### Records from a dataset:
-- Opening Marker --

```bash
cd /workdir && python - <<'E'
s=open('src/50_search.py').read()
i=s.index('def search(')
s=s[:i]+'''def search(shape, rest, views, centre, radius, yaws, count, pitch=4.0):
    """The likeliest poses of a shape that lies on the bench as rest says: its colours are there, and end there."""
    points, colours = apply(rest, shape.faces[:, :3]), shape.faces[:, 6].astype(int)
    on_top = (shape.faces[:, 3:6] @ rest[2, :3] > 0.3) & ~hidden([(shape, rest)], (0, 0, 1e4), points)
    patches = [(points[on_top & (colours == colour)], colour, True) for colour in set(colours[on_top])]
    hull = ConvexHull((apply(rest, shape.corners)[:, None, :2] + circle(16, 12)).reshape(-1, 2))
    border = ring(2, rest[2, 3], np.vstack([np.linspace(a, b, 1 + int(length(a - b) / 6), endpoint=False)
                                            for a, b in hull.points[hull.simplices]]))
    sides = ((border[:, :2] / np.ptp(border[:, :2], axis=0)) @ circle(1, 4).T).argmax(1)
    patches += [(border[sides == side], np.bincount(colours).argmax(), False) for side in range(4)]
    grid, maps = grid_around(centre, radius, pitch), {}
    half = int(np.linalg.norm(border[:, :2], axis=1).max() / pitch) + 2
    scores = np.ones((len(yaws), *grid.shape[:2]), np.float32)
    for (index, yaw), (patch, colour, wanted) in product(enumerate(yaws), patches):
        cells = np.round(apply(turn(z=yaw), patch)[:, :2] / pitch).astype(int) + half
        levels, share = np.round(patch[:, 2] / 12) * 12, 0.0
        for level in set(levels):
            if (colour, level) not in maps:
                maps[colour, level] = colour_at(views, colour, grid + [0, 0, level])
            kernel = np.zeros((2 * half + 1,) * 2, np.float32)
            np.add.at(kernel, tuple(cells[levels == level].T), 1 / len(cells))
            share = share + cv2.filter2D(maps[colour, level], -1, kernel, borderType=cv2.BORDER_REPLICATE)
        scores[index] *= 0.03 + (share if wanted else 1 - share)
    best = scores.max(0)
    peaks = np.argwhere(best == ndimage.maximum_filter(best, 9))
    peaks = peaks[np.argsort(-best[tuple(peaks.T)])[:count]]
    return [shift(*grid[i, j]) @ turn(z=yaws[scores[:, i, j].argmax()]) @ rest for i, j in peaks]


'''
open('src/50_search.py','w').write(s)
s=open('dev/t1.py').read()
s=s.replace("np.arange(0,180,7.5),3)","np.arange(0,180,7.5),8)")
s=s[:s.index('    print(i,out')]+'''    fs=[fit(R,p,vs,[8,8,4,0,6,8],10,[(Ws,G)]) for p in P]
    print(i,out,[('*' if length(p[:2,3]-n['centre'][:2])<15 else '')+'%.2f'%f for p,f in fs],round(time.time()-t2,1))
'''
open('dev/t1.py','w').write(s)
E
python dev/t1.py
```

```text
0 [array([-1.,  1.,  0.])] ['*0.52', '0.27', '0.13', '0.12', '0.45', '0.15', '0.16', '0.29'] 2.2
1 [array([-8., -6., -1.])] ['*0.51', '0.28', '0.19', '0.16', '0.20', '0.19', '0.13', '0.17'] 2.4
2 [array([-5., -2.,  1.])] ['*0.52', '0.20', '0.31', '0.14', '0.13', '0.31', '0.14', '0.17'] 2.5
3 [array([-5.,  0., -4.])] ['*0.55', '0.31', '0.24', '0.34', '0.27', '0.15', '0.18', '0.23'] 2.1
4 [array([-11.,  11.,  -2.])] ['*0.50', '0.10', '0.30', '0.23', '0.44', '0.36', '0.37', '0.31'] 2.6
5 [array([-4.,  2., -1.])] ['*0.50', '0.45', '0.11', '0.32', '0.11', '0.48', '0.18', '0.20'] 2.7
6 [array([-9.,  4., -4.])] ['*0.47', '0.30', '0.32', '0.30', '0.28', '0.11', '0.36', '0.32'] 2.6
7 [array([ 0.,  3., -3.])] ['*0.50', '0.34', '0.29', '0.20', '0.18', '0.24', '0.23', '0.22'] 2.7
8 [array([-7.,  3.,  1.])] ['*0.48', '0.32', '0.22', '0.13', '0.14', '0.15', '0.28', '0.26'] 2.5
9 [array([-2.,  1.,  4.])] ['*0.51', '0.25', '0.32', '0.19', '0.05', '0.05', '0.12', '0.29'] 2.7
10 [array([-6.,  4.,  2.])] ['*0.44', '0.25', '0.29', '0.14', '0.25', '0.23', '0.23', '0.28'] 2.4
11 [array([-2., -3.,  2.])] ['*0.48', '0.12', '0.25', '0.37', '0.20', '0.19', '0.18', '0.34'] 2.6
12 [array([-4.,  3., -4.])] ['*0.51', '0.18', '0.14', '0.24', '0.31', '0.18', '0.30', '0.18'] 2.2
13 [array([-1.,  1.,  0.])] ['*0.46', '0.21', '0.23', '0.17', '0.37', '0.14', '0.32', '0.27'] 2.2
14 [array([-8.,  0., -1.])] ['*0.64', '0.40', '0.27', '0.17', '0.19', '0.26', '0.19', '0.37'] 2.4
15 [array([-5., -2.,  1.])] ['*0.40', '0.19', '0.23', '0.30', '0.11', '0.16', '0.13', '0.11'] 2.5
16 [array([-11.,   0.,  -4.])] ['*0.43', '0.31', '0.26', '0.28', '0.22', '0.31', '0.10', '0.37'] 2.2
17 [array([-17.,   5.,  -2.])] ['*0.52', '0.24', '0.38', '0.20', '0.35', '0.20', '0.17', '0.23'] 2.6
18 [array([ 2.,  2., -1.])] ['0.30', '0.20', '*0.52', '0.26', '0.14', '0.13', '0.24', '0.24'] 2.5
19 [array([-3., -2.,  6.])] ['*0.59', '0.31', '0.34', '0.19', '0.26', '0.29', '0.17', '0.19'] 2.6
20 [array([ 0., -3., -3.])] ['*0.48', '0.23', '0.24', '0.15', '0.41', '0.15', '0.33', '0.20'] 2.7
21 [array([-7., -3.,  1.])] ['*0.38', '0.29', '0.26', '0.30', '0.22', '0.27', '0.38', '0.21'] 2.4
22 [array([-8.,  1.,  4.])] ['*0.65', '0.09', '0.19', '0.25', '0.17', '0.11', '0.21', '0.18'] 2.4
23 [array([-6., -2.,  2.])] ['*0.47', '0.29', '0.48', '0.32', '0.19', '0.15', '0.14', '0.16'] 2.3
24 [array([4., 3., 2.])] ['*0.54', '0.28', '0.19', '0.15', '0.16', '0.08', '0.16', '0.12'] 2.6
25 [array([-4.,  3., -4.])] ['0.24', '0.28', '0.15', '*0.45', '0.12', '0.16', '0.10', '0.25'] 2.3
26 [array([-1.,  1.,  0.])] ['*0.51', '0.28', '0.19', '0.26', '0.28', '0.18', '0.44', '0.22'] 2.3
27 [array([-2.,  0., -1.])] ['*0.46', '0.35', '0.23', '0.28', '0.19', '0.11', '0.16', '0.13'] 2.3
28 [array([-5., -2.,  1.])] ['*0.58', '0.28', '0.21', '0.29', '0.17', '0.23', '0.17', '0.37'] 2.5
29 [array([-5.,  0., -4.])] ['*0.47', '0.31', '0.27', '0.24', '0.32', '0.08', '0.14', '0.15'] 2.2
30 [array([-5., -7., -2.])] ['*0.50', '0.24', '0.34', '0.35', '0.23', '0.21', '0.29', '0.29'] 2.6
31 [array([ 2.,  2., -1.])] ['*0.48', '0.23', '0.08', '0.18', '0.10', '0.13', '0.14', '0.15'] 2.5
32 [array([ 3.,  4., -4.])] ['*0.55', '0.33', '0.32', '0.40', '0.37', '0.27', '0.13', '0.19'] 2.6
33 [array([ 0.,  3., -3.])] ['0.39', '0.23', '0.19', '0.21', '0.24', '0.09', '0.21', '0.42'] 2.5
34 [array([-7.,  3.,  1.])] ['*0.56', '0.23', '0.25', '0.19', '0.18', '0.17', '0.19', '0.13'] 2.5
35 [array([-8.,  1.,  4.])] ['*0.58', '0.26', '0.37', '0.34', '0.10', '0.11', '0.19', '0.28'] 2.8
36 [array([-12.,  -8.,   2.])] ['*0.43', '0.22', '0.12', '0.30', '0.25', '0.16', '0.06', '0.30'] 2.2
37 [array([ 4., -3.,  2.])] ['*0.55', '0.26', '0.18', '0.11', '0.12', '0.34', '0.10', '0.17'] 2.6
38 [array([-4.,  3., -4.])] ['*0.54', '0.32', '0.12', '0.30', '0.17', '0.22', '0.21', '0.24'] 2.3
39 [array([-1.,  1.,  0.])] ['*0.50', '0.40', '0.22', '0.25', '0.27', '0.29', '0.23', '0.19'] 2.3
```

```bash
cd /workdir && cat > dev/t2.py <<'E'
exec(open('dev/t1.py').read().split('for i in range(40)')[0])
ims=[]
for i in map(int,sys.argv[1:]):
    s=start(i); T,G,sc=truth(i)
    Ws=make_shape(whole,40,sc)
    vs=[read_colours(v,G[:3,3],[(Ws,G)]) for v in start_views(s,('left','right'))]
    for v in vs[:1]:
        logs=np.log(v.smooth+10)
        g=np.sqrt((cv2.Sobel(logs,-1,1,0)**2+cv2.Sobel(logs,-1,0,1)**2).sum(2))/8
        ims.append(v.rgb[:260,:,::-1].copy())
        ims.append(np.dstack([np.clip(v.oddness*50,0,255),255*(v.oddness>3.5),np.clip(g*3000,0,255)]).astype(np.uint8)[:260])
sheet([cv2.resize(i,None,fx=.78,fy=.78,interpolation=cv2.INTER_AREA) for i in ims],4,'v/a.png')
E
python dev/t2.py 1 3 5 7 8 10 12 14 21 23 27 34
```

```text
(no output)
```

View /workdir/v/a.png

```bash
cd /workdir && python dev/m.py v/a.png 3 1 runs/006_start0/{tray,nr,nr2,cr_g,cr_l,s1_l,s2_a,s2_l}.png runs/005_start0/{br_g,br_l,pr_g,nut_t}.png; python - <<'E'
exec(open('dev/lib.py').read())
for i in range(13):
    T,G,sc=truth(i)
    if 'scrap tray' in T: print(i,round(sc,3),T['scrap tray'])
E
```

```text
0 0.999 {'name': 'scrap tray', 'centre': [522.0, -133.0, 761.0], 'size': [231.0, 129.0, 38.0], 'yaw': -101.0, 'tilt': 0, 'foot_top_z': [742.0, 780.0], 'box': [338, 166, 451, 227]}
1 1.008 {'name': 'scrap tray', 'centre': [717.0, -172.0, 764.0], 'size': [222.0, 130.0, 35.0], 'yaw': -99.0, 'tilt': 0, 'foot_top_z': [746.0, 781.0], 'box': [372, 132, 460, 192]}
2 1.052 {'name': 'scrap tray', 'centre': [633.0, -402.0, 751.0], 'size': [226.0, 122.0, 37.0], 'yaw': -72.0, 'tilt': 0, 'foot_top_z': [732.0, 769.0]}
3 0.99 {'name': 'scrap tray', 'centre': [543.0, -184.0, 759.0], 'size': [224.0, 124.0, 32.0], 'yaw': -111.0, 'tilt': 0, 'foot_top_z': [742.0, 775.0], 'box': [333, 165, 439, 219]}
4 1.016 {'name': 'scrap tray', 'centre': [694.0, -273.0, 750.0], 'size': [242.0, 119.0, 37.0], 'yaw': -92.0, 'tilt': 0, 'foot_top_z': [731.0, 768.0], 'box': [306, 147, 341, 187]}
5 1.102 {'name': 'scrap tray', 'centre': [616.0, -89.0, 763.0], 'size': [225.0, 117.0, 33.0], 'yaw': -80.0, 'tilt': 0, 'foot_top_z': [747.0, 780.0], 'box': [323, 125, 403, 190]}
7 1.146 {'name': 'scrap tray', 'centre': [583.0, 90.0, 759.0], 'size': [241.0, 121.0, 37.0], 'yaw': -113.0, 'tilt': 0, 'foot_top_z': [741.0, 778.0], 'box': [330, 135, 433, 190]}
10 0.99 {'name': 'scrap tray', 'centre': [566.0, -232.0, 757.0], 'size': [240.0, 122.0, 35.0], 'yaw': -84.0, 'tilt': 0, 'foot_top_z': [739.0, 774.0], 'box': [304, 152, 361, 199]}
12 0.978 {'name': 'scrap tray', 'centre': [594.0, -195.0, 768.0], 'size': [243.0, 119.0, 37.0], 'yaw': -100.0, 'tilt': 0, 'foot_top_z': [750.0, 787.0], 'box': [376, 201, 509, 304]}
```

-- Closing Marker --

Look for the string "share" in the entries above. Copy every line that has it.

        levels, share = np.round(patch[:, 2] / 12) * 12, 0.0
            share = share + cv2.filter2D(maps[colour, level], -1, kernel, borderType=cv2.BORDER_REPLICATE)
        scores[index] *= 0.03 + (share if wanted else 1 - share)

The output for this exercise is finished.